Women who have hot flashes are at particularly high risk for depression, according to the first research to follow a large group of women from before they enter perimenopause to menopause and check how menstrual periods correlate with the first experience of depression.

Psychiatrist Lee Cohen, director of the Center for Women's Mental Health at Massachusetts General Hospital, reported his study at the American Psychiatric Association meeting in New York.

The 591 women, most in their 40s, were premenopausal when the study began. As Cohen's team followed them for up to five years, 365 of the women passed into perimenopause. These women were three times more likely than premenopausal women to develop the symptoms of major depression, Cohen says. About a quarter of them became depressed.

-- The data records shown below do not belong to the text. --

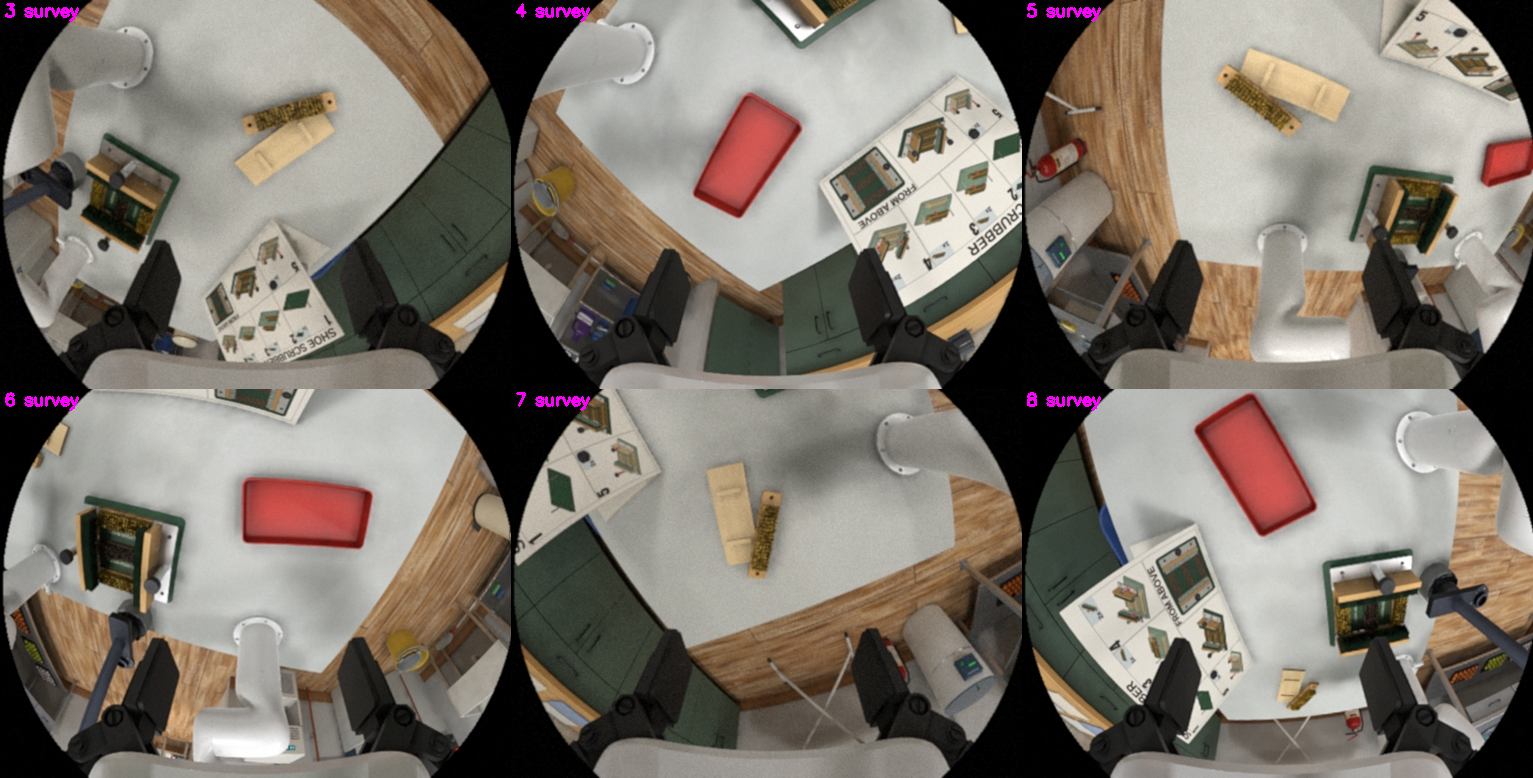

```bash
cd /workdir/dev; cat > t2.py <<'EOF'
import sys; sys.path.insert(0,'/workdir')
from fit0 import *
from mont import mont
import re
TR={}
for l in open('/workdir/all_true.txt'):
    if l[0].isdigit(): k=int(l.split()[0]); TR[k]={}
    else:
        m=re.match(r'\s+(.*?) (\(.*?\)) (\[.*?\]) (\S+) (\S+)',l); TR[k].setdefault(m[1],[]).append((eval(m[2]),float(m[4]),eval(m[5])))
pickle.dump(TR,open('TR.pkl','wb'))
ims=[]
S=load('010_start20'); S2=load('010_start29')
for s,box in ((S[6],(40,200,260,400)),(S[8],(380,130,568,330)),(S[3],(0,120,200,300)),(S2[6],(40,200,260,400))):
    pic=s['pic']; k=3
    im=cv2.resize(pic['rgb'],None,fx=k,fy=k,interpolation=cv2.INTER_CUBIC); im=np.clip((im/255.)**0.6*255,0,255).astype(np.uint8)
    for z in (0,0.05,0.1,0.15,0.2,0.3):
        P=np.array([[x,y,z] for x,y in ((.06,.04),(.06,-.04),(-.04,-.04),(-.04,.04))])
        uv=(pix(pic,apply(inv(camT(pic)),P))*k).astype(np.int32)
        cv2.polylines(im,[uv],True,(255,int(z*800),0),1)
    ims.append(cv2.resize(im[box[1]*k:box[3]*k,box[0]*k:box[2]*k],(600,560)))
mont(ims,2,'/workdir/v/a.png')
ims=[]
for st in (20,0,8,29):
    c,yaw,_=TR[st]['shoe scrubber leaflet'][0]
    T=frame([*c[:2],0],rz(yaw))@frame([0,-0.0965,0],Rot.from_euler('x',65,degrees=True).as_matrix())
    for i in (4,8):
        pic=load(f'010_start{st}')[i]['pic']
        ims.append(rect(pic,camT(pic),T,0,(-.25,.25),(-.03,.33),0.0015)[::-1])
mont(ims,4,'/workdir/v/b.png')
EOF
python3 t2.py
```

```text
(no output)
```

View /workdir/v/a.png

If women had bothersome hot flashes, they were six times more likely to be depressed. "This isn't just a little bit of sadness; it's the real McCoy," Cohen says.

Other studies have checked women's hormone levels and found the hormonal roller coaster of perimenopause can spur depression and anxiety. Perimenopause can last four years or more and begins, on average, at the age of 47, Cohen says.

Conventional wisdom until a few years ago held that menopause — when periods have stopped for a year — left women depressed. New research is finding no evidence for that, Cohen says.

Most women sail through the transition without major mood swings. But Cohen says more research is needed to find out how many develop mental-health problems during the shift into menopause, and what might put women at high risk.

Certain groups of women appear to suffer more than others. Those who have trouble making ends meet reported having worse hot flashes than affluent women in the Study for Women's Health Across the Nation (SWAN).

Hot flashes also correlated with worse mental health.

"But depressed women tend to rate lots of things as more bothersome," so it's hard to say if their hot flashes were worse or just seemed that way because of poor mental health, says University of Pittsburgh psychologist Karen Matthews, a SWAN researcher.

Women reported more depressive symptoms in early perimenopause, Matthews says. "By the time 12 months had gone by with no periods, they looked just like they had before."